# Turing machine that applies homomorphism on input string

I really need some help with this problem. I'm running into the issue that the input is running out of space to append the 11 or 10. I could really use some help conceptualizing this problem and how to think about Turing machines in general.

Change the original input with a 1  into 11 and 0 into 10. You must also append a 01 to the start of the input once it is finished.  for instance, if the input  was 10110, then the output would be 011110111110.

• Your title is very general. Perhaps you could make it more specific? – Yuval Filmus Oct 16 at 22:58

If you have a single tape Turing machine then your main conceptual problem is separating input from output. You could approach this problem as follows:

Initial configuration:

• We will assume the tape is filled with spaces apart from a single input string which consists of a non-empty sequence of $$0$$s and $$1$$s.
• We will assume the Turing machine starts at the first character (left hand end) of the input string.

Intermediate configuration:

• We will construct an output string which is a sequence of $$0$$s and $$1$$s.
• The output string will be to the right of the input string, with a single space between them.
• We will erase the input string one character at a time from the left, and build the output string by adding two characters at a time to its right hand end.

Final configuration:

• When the Turing machine stops we will have erased the whole input string, and the tape will contain spaces and the output string.
• The Turing machine will stop at the first character of the output string.

Outline algorithm:

1. Read the first character of the input string and "remember" whether it is a $$0$$ or a $$1$$ (short term "memory" in a Turing machine consists of defining different states).
2. Erase the first character of the input string by writing a space.
3. Move right until you find a space (so you have gone past the end of the input string).
4. Move right until you find another space (so you have gone past the end of the output string). Write $$1$$.
5. Move right. If the first character of the input string was $$0$$ write $$0$$; if it was $$1$$ write $$1$$.
6. Move left until you find a space (so you have gone past the beginning of the output string).
7. Move left until you find another space (so you have gone past the beginning of the input string).
8. Move right. If there is a $$0$$ or a $$1$$ here then there is more input to be processed so go to step 1.
9. The input string is now empty and you are at the space before the start of the output string. Write $$1$$.
10. Move left, write $$0$$, and stop.

As you will find, designing a Turing machine for even a simple task is very laborious, and it takes practice to break down a task into very small steps. You will need between $$15$$ and $$20$$ states for this Turing machine.

I could really use some help conceptualizing this problem and how to think about Turing machines in general.

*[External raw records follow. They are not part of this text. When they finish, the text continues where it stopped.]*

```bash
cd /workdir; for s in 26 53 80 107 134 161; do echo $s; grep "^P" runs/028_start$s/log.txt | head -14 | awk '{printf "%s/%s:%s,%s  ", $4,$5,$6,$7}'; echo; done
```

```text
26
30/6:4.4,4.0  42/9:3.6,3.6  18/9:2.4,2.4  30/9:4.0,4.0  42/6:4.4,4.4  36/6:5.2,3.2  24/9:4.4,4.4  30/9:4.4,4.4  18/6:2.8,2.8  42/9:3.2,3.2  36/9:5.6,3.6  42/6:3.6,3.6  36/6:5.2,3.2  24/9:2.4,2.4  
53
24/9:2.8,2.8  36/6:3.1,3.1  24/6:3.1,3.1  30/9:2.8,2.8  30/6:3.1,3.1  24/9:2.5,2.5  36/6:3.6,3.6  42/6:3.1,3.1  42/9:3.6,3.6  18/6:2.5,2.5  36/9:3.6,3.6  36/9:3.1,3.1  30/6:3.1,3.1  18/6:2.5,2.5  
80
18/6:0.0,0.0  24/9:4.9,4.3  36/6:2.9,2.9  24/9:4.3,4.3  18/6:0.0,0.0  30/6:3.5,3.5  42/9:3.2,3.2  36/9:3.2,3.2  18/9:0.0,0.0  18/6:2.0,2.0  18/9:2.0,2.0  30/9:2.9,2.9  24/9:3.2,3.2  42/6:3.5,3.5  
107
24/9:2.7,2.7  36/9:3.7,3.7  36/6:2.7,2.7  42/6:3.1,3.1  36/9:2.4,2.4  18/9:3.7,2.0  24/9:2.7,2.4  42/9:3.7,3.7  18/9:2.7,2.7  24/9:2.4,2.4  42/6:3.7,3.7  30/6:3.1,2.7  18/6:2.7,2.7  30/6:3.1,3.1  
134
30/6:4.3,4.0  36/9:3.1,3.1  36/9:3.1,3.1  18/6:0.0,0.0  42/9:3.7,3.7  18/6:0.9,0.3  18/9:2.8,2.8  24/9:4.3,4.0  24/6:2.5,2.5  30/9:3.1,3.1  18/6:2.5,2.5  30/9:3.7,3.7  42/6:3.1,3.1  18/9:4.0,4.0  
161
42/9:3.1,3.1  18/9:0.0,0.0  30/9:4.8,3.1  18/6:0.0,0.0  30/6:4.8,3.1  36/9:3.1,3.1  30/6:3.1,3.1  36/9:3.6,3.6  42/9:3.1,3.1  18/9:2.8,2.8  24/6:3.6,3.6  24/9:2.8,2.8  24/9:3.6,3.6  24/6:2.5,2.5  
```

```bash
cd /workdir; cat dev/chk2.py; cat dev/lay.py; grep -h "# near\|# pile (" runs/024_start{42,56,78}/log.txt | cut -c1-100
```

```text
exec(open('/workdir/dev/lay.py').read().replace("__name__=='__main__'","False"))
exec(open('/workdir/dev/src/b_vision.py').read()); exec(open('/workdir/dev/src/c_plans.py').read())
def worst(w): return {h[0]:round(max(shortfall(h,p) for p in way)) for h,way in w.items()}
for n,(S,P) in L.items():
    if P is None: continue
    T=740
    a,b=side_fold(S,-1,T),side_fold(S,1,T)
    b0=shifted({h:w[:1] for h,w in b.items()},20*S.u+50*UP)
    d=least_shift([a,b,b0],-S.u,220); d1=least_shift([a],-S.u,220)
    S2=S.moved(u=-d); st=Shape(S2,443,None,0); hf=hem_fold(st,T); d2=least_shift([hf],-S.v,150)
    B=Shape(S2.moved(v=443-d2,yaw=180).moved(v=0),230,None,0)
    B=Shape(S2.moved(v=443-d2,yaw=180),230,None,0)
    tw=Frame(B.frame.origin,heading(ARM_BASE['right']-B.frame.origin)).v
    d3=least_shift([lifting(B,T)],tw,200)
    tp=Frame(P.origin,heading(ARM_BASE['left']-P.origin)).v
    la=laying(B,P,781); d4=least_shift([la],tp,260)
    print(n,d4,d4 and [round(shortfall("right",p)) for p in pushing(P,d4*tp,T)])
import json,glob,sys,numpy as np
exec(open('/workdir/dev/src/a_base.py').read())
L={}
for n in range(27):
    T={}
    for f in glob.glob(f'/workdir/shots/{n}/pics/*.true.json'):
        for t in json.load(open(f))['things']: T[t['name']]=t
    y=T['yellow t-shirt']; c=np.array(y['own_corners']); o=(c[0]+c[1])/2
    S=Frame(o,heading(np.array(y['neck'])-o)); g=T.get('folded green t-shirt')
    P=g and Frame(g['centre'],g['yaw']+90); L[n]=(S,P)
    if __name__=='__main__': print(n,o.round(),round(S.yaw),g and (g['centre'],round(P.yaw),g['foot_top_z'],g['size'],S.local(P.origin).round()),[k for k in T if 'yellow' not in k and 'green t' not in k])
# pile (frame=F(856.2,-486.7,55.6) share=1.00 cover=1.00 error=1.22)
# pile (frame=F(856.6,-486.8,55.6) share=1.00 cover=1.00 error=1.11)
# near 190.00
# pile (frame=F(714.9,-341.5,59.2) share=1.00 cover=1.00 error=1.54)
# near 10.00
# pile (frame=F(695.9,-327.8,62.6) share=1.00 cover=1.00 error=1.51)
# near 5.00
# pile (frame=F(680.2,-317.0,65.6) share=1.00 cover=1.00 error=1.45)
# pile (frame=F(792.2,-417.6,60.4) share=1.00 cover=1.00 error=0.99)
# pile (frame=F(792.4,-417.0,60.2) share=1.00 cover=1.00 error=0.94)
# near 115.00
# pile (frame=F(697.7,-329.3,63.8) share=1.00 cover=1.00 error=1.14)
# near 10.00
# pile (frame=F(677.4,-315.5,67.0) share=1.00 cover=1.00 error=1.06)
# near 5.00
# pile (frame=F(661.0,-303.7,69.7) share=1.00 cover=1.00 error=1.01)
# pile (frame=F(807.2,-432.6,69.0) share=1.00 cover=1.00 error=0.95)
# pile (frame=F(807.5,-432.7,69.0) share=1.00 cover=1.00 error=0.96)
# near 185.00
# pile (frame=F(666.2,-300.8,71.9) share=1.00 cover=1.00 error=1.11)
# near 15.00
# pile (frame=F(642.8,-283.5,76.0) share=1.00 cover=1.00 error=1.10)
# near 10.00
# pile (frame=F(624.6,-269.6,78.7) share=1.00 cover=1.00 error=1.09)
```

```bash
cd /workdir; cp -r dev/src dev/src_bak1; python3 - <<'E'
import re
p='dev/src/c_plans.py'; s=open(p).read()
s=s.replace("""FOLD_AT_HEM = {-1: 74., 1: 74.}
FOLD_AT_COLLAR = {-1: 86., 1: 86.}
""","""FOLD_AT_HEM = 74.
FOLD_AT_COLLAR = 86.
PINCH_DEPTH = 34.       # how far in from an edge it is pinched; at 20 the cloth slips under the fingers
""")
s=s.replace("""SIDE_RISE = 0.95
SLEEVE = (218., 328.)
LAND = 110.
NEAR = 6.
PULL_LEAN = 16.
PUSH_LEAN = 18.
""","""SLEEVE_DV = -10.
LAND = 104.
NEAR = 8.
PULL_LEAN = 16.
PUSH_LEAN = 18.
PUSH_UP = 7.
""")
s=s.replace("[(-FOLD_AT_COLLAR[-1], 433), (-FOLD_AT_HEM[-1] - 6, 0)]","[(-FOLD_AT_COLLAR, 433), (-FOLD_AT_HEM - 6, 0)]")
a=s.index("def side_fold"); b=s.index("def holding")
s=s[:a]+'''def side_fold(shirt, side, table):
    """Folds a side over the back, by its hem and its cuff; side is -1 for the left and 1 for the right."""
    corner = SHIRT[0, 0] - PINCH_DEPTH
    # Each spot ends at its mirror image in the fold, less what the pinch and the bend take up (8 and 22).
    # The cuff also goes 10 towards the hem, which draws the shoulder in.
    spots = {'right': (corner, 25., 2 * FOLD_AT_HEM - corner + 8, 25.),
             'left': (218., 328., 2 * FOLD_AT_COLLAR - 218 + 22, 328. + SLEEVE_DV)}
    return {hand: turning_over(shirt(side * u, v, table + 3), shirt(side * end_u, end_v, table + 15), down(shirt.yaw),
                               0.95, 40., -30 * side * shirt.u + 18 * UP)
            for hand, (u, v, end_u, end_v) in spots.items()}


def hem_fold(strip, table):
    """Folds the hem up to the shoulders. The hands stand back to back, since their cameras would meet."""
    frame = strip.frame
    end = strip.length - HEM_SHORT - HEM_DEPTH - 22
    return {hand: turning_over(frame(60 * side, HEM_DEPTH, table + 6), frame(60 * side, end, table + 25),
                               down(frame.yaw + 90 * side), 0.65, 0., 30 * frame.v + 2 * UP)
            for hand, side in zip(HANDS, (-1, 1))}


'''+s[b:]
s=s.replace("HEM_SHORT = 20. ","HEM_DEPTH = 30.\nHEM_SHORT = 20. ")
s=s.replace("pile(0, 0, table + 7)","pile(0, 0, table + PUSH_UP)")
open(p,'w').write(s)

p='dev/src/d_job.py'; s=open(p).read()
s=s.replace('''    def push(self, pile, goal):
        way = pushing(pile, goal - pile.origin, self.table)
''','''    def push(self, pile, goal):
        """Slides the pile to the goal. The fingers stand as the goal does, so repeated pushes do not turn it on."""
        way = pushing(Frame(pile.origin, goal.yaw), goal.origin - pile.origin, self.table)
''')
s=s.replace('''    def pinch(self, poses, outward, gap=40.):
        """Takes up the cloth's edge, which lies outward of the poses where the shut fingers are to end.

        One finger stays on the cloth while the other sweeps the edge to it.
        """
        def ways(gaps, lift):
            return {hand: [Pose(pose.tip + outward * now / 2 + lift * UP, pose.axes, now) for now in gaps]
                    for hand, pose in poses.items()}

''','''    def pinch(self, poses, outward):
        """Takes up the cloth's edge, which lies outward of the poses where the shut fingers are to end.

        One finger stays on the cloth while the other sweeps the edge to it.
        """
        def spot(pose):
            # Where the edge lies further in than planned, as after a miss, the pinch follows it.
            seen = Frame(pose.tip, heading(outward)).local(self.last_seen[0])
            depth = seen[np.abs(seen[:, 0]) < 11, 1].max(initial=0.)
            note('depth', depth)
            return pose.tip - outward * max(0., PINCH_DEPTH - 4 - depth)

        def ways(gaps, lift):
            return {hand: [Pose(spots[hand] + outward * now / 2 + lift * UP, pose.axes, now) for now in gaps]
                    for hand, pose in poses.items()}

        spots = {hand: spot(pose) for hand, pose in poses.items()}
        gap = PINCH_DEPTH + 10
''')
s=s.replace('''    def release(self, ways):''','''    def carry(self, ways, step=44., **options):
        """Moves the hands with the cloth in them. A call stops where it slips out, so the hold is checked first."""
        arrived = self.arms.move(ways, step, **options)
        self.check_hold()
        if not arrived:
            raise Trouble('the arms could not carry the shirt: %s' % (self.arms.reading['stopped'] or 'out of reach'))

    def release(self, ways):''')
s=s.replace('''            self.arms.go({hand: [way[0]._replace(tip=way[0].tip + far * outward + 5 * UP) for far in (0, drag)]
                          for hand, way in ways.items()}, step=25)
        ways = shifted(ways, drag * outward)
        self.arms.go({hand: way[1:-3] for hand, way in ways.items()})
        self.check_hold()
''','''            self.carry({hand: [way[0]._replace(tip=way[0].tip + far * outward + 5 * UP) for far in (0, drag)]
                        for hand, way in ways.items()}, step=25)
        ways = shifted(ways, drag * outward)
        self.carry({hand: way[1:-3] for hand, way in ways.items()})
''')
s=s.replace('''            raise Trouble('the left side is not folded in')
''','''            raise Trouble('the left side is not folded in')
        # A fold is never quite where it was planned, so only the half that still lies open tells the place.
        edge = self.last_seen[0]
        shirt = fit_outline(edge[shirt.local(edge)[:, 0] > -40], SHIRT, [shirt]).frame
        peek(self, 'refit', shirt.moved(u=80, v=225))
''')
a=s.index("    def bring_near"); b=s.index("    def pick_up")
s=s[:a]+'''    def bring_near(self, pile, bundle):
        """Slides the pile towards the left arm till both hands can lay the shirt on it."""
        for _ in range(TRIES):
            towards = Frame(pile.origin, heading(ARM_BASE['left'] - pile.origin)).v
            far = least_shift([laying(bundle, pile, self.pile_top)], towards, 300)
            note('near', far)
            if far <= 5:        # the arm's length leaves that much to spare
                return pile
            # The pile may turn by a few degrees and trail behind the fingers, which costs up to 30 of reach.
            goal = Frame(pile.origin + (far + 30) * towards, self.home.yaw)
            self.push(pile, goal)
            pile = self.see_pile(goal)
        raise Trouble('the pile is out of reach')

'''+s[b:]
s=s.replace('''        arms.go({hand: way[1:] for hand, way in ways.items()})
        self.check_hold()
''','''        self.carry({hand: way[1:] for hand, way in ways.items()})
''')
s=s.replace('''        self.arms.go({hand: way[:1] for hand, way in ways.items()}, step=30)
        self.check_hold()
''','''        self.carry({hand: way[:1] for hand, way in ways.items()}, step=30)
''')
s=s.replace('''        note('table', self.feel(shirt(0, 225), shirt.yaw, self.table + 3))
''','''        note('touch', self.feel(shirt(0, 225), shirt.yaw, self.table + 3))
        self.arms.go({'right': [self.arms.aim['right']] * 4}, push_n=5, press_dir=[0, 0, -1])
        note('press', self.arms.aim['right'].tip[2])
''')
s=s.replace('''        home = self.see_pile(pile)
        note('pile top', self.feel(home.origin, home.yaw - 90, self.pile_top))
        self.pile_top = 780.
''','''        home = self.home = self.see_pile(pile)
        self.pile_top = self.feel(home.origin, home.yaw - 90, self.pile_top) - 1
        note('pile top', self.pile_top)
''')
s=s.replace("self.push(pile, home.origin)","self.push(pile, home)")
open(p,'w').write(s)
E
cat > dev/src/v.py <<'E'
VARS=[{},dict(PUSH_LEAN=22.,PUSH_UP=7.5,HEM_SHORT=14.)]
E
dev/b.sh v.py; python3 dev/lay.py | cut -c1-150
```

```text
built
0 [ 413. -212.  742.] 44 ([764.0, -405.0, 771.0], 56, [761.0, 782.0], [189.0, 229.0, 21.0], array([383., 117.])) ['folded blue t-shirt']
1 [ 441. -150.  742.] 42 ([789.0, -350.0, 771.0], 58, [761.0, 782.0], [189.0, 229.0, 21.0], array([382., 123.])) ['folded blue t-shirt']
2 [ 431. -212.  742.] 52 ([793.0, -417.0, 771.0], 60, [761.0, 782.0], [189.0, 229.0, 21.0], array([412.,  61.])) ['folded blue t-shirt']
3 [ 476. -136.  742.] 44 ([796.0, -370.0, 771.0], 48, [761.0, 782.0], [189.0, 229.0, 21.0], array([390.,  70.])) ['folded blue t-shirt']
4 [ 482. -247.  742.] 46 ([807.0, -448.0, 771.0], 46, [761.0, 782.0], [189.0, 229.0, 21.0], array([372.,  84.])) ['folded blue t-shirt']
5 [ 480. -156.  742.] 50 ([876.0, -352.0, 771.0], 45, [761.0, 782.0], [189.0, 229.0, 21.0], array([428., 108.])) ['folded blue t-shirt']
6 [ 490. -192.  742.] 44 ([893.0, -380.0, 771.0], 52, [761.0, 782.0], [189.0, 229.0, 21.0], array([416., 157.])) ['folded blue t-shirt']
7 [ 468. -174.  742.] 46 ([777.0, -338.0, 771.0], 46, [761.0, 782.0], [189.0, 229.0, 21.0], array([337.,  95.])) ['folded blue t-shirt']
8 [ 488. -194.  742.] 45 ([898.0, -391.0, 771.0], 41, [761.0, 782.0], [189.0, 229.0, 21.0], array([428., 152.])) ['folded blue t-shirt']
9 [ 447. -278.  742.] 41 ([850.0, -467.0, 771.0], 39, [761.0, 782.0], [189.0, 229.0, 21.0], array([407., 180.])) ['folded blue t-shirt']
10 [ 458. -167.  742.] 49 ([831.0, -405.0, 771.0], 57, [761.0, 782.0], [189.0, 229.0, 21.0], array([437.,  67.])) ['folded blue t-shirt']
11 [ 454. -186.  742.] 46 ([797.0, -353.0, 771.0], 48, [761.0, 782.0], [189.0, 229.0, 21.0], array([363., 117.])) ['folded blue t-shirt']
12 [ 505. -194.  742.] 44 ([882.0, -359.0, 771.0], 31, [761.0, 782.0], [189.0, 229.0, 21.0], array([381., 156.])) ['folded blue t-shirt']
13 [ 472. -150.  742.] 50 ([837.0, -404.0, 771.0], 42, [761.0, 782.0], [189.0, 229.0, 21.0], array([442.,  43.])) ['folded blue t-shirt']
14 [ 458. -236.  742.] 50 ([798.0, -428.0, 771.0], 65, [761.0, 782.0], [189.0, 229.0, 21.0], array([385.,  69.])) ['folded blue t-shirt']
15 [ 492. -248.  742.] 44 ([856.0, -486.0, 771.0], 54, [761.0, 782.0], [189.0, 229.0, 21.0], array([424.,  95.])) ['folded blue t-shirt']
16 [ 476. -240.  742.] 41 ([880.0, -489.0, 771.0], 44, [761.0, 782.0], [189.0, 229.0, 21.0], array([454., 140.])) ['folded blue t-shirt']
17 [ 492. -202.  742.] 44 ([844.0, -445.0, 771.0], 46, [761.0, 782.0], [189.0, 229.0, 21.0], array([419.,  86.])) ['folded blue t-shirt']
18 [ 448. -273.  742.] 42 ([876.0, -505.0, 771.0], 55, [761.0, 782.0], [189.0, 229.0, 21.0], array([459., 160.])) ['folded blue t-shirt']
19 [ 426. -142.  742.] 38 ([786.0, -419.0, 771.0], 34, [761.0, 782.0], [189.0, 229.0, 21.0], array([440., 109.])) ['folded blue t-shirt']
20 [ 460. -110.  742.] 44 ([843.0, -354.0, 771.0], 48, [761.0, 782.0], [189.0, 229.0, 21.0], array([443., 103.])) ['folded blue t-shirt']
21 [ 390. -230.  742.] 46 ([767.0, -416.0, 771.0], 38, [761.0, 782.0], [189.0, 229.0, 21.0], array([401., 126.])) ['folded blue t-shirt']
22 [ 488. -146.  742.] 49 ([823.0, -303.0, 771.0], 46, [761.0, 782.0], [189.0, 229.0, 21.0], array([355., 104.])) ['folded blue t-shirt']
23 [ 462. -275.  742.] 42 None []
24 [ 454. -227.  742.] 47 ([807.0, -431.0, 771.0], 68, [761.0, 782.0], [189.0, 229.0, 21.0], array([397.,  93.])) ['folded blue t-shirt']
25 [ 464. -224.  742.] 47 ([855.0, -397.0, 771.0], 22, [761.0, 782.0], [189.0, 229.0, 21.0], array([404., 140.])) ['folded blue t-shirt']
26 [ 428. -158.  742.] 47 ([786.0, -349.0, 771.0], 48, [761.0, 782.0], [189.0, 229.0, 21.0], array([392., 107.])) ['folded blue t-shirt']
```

Turing Machines are formal logical models that can express computation. You can think of them as mechanical machines that perform read and write operations on one or more tapes containing symbols. These operations are not performed randomly but based on a table (called the transition function) which is the true essence of the Turing Machine, without it the machine could not even move from the initial state. This table specifies what the machine must do in each state, based on the 'settings' of the "machine world state", for example:

1. If the machine is in state $$q_1$$ and it reads a '$$1$$' on the input tape, then write a '$$0$$' on the working tape and move left on the same tape.
2. If the machine is in state $$q_3$$ and it reads a '$$0$$' on the input tape, then go to state $$F$$ (HALT).

These are some basic description of a TM, if you want to know them better (and I believe it is mandatory to master them if you want to continue with this discipline). Then you need to open a textbook and dig into these concepts. Now going back to your problem, you might find it useful to throw down a high-level description of an algorithm (turing machine) that performs the required transformations on the input string; then you can proceed from here, after you have learned how to formally define a turing machine, and draw your model.

Possible algorithm:

2. if input at position $$i = 1$$, then write a $$1$$ on the working tape at position $$i$$ and a $$1$$ at position $$i+1$$, then move right on the input tape.
3. if input at position $$i = 0$$, then write a $$1$$ on the working tape at position $$i$$ and a $$0$$ at position $$i+1$$, then move right on the input tape.
To this you need to add the implementation for adding '$$01$$' at the start of the string.